Fig.1: The knowledge of the even-even stable and neutron-rich nuclei in the N=20-28, Z<20 region till late 1995. The magic and semi-magic nuclei are marked by lines.
2. Experiment
The experiment was performed in late 1995 at GSI by the
CB-
LAND-
FRS-Collaboration from GSI,
Darmstadt and
MPI-K,
Heidelberg.
After the fragmentation reaction of 50Ti on 9Be at 330 AMeV,
about 50 nuclear species (in which more than 30 were beta-unstable neutron-rich isotopes)
with Z = 4-20, A/Z around 2.1-2.5 and
energies in the range of 210-280 AMeV (v/c about 0.58-0.64) were selected simultaneously by
the FRagment Separator FRS at GSI, Darmstadt.
This secondary RIB which was transferred to the target area had
an intensity of around 10^4 pps (particles per second) for the full composition of nuclear
species i.e. on the average about 200 pps for each nuclear species.
Secondary peripheral reactions of the RIB with a 0.94 g/cm^2 Pb and a 0.54 g/cm^2 C target
were employed to populate the excited states.
The mass number A1 of each nuclear species in the RIB was identified by time of flight;
A2 after the secondary reactions was obtained by the dE-Brho-TOF method employing the dipole
magnet ALADIN;
the charge numbers Z1 and Z2 were determined by two dE counters.
Two experimental particularities are related to the high beam energy. An average Doppler broadening of 15% is expected for in-beam gamma-spectra detected by a common gamma-detector with an opening angle of 18 degrees (fig.2); the cross section of atomic background is at least three orders of magnitude larger than typical Coulomb excitation cross sections (fig.3). The Darmstadt-Heidelberg Crystal Ball (CB) consisting of 162 individual NaI crystals with an intrinsic energy resolution of 8% is therefore well suited; moreover, its 4pi solid angle and large full energy efficiency (70% at 1.3 MeV) compensate for the low beam intensity. To suppress atomic background, a 2 mm thick Pb tube was installed between the CB and the secondary target which was placed at the center of the CB, and a threshold of 500 keV was set to the CB trigger. In addition, the scattering angle theta was measured in order to suppress those events being composed of only atomic background and distributing at theta around 0 degree. Another goal to measure theta is to try to distinguish Coulomb and nuclear excitation which dominate at different impact parameter regions.
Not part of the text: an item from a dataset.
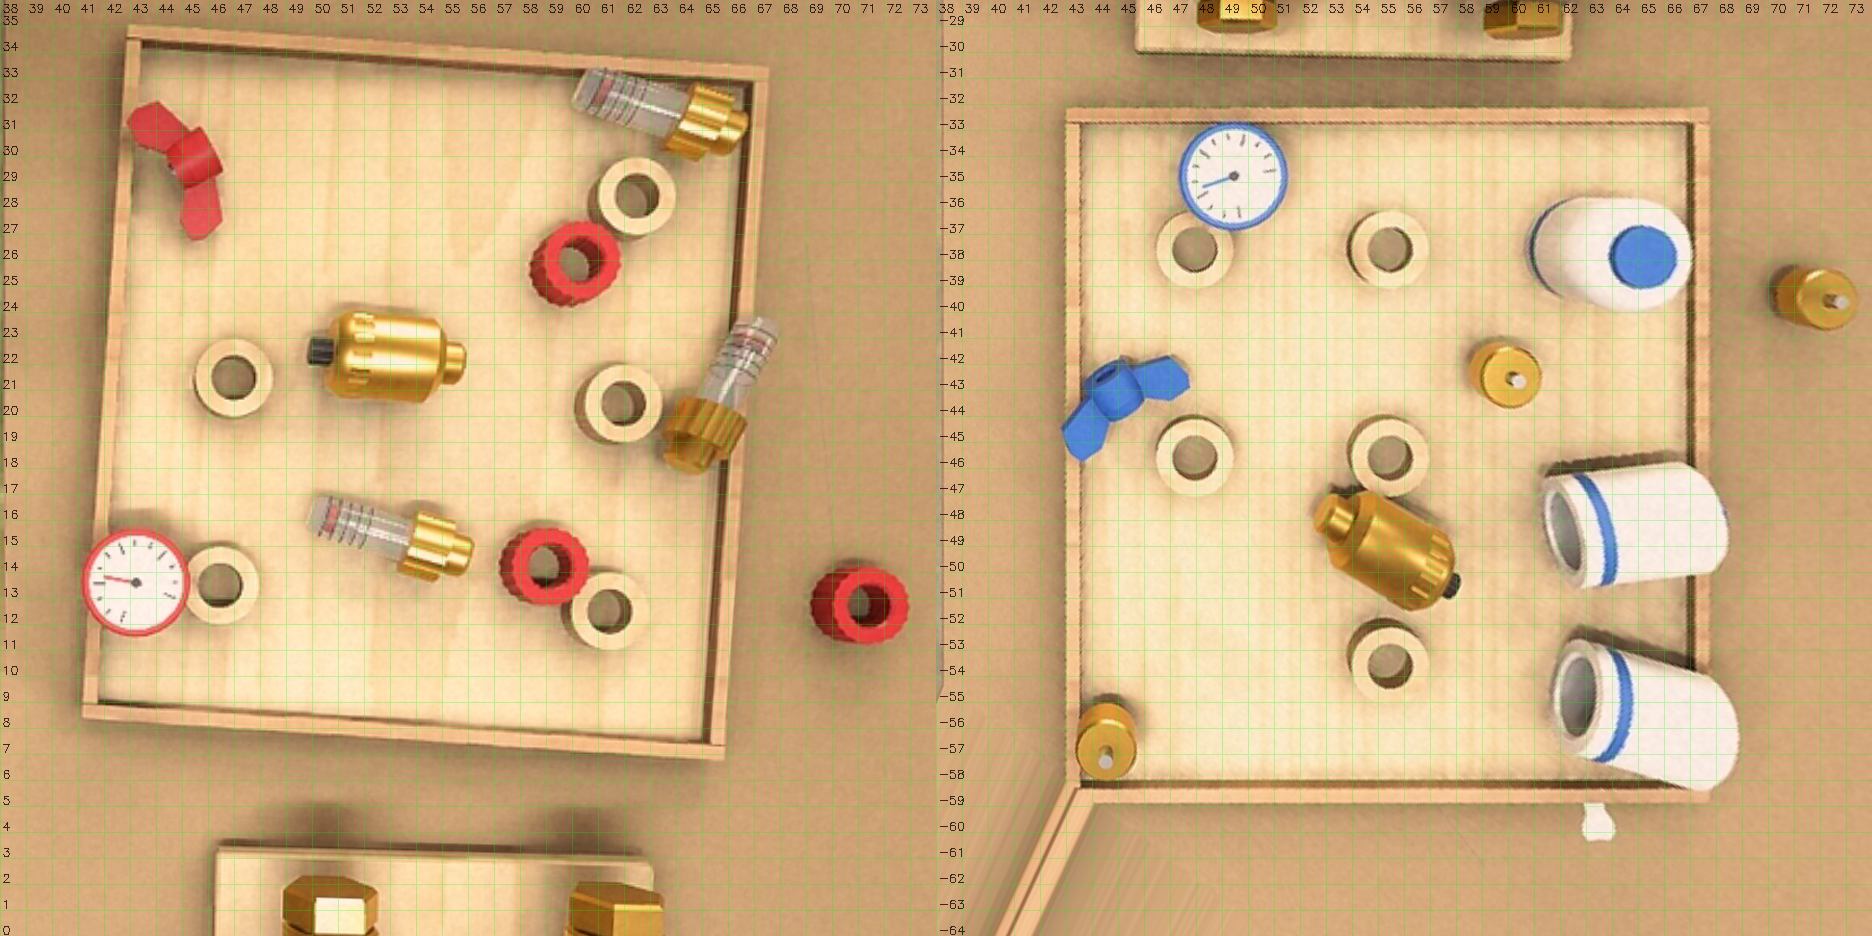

Fig.2: (a) Doppler shift, (b) Doppler broadening assuming an opening angle of 18 degrees for one detector element (the 7% intrinsic energy resolution of the CB is marked by the dashed line), (c) angular distribution of gamma-rays in the rest system and (d) in the lab system (after the Lorentz transformation). The angular distribution of gamma-rays in the lab system is peaked at forward angles where Doppler broadening is rather severe.
Fig.3: Angle-integrated cross section of the atomic background from 43Ar on the Pb (solid line) and C target (dashed line) at 222 AMeV. The 500 keV detection threshold of the NaIs of the CB used in the experiment is marked.
In order to measure the neutrons evaporated from giant resonances which is expected to be populated in relativistic Coulomb excitation, the neutron detector LAND was employed.
Fig.4: The experimental set-up in the target area Cave B (another scheme where detector positions are indicated is also available).
The scattering angle theta was determined with an efficiency of 30%.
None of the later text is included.